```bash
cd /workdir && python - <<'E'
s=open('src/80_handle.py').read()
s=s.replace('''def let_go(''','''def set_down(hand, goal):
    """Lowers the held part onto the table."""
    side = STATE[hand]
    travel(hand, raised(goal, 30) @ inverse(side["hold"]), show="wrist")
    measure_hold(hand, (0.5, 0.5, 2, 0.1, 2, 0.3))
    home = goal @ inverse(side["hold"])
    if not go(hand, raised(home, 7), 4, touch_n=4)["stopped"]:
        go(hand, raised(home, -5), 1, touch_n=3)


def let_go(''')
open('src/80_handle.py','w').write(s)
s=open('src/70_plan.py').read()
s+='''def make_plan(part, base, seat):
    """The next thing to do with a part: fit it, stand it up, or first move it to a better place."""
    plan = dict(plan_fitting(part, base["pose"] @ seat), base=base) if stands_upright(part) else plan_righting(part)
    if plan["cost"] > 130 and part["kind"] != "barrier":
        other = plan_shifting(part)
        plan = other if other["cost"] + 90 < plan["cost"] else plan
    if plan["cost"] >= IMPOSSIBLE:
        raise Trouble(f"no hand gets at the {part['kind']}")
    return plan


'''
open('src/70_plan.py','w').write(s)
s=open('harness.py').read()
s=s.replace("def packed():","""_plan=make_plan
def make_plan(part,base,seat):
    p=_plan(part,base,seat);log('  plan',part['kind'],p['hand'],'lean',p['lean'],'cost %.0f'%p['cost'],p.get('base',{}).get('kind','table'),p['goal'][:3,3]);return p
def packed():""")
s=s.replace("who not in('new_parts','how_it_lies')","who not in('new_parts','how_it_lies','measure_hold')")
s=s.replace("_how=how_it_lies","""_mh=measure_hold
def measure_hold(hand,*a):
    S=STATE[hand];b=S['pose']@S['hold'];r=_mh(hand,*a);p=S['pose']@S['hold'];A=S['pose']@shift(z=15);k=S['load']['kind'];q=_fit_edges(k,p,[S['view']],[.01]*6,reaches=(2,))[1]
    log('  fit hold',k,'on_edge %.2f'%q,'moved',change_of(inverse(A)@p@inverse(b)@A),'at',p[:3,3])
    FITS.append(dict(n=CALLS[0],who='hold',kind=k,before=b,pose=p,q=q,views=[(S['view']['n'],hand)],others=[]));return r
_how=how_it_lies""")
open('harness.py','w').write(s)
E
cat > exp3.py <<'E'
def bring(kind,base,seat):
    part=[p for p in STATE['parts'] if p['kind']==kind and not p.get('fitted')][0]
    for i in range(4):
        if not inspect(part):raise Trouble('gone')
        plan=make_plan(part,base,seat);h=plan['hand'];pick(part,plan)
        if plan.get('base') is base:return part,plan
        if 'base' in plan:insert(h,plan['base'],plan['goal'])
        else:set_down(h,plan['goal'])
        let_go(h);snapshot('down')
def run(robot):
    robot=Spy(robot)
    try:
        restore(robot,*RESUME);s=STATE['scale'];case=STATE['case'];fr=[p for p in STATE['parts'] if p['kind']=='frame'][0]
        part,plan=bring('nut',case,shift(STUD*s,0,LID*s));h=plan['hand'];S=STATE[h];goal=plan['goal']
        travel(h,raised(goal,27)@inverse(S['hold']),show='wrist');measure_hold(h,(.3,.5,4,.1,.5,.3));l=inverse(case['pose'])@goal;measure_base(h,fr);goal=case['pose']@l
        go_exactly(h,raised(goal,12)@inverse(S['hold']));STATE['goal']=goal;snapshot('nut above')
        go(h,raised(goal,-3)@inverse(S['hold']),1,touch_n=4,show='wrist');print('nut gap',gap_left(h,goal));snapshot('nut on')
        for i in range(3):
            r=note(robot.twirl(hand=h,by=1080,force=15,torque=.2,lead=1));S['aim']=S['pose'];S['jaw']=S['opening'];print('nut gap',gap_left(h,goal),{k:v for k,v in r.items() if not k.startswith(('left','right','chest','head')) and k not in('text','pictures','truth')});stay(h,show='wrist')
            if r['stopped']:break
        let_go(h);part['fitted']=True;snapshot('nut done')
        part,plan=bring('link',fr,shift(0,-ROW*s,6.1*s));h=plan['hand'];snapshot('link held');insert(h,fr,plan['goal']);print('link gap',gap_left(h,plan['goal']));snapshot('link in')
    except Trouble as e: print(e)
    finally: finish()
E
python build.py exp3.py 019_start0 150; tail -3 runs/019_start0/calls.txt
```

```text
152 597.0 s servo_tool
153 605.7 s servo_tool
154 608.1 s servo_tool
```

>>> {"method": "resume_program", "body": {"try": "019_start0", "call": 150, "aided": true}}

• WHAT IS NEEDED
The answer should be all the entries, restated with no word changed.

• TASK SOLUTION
```bash
cd /workdir && python - <<'E'
s=open('src/80_handle.py').read()
s=s.replace('''def let_go(''','''def set_down(hand, goal):
    """Lowers the held part onto the table."""
    side = STATE[hand]
    travel(hand, raised(goal, 30) @ inverse(side["hold"]), show="wrist")
    measure_hold(hand, (0.5, 0.5, 2, 0.1, 2, 0.3))
    home = goal @ inverse(side["hold"])
    if not go(hand, raised(home, 7), 4, touch_n=4)["stopped"]:
        go(hand, raised(home, -5), 1, touch_n=3)


def let_go(''')
open('src/80_handle.py','w').write(s)
s=open('src/70_plan.py').read()
s+='''def make_plan(part, base, seat):
    """The next thing to do with a part: fit it, stand it up, or first move it to a better place."""
    plan = dict(plan_fitting(part, base["pose"] @ seat), base=base) if stands_upright(part) else plan_righting(part)
    if plan["cost"] > 130 and part["kind"] != "barrier":
        other = plan_shifting(part)
        plan = other if other["cost"] + 90 < plan["cost"] else plan
    if plan["cost"] >= IMPOSSIBLE:
        raise Trouble(f"no hand gets at the {part['kind']}")
    return plan


'''
open('src/70_plan.py','w').write(s)
s=open('harness.py').read()
s=s.replace("def packed():","""_plan=make_plan
def make_plan(part,base,seat):
    p=_plan(part,base,seat);log('  plan',part['kind'],p['hand'],'lean',p['lean'],'cost %.0f'%p['cost'],p.get('base',{}).get('kind','table'),p['goal'][:3,3]);return p
def packed():""")
s=s.replace("who not in('new_parts','how_it_lies')","who not in('new_parts','how_it_lies','measure_hold')")
s=s.replace("_how=how_it_lies","""_mh=measure_hold
def measure_hold(hand,*a):
    S=STATE[hand];b=S['pose']@S['hold'];r=_mh(hand,*a);p=S['pose']@S['hold'];A=S['pose']@shift(z=15);k=S['load']['kind'];q=_fit_edges(k,p,[S['view']],[.01]*6,reaches=(2,))[1]
    log('  fit hold',k,'on_edge %.2f'%q,'moved',change_of(inverse(A)@p@inverse(b)@A),'at',p[:3,3])
    FITS.append(dict(n=CALLS[0],who='hold',kind=k,before=b,pose=p,q=q,views=[(S['view']['n'],hand)],others=[]));return r
_how=how_it_lies""")
open('harness.py','w').write(s)
E
cat > exp3.py <<'E'
def bring(kind,base,seat):
    part=[p for p in STATE['parts'] if p['kind']==kind and not p.get('fitted')][0]
    for i in range(4):
        if not inspect(part):raise Trouble('gone')
        plan=make_plan(part,base,seat);h=plan['hand'];pick(part,plan)
        if plan.get('base') is base:return part,plan
        if 'base' in plan:insert(h,plan['base'],plan['goal'])
        else:set_down(h,plan['goal'])
        let_go(h);snapshot('down')
def run(robot):
    robot=Spy(robot)
    try:
        restore(robot,*RESUME);s=STATE['scale'];case=STATE['case'];fr=[p for p in STATE['parts'] if p['kind']=='frame'][0]
        part,plan=bring('nut',case,shift(STUD*s,0,LID*s));h=plan['hand'];S=STATE[h];goal=plan['goal']
        travel(h,raised(goal,27)@inverse(S['hold']),show='wrist');measure_hold(h,(.3,.5,4,.1,.5,.3));l=inverse(case['pose'])@goal;measure_base(h,fr);goal=case['pose']@l
        go_exactly(h,raised(goal,12)@inverse(S['hold']));STATE['goal']=goal;snapshot('nut above')
        go(h,raised(goal,-3)@inverse(S['hold']),1,touch_n=4,show='wrist');print('nut gap',gap_left(h,goal));snapshot('nut on')
        for i in range(3):
            r=note(robot.twirl(hand=h,by=1080,force=15,torque=.2,lead=1));S['aim']=S['pose'];S['jaw']=S['opening'];print('nut gap',gap_left(h,goal),{k:v for k,v in r.items() if not k.startswith(('left','right','chest','head')) and k not in('text','pictures','truth')});stay(h,show='wrist')
            if r['stopped']:break
        let_go(h);part['fitted']=True;snapshot('nut done')
        part,plan=bring('link',fr,shift(0,-ROW*s,6.1*s));h=plan['hand'];snapshot('link held');insert(h,fr,plan['goal']);print('link gap',gap_left(h,plan['goal']));snapshot('link in')
    except Trouble as e: print(e)
    finally: finish()
E
python build.py exp3.py 019_start0 150; tail -3 runs/019_start0/calls.txt
```

```text
152 597.0 s servo_tool
153 605.7 s servo_tool
154 608.1 s servo_tool
```

>>> {"method": "resume_program", "body": {"try": "019_start0", "call": 150, "aided": true}}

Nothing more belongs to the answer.